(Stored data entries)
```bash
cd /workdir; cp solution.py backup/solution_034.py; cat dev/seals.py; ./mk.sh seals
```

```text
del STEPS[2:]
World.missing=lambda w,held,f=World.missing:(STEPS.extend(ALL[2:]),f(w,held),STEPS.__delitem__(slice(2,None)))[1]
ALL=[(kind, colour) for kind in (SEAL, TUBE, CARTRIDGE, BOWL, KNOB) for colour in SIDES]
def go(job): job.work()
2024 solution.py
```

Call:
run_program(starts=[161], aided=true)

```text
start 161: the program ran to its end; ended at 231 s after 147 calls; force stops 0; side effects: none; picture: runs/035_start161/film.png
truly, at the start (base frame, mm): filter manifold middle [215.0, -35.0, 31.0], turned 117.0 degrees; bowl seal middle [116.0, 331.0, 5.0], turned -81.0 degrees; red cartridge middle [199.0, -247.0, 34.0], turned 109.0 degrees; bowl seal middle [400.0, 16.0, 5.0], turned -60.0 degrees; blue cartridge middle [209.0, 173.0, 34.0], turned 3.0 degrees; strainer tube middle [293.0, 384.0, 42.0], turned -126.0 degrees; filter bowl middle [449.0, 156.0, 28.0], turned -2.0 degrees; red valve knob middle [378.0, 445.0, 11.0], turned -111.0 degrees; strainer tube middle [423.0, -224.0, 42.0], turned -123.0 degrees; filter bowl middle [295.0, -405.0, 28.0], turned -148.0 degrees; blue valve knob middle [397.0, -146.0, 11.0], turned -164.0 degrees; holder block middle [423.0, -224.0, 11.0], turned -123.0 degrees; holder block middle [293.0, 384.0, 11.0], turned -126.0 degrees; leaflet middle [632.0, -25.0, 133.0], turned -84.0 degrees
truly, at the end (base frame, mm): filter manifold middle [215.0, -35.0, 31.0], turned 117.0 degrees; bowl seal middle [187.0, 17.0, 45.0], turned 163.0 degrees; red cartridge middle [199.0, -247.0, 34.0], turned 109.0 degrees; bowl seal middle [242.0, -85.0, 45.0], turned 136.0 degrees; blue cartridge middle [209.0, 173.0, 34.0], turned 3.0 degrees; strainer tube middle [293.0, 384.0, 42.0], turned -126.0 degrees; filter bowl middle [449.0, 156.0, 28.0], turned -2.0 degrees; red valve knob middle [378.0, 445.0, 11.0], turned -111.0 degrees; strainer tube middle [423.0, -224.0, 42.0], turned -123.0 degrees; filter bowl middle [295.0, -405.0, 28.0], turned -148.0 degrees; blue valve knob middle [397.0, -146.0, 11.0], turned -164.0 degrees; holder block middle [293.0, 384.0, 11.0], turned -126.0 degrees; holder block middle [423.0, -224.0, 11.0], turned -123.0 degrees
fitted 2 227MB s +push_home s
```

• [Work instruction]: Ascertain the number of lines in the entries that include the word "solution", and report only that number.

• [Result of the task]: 2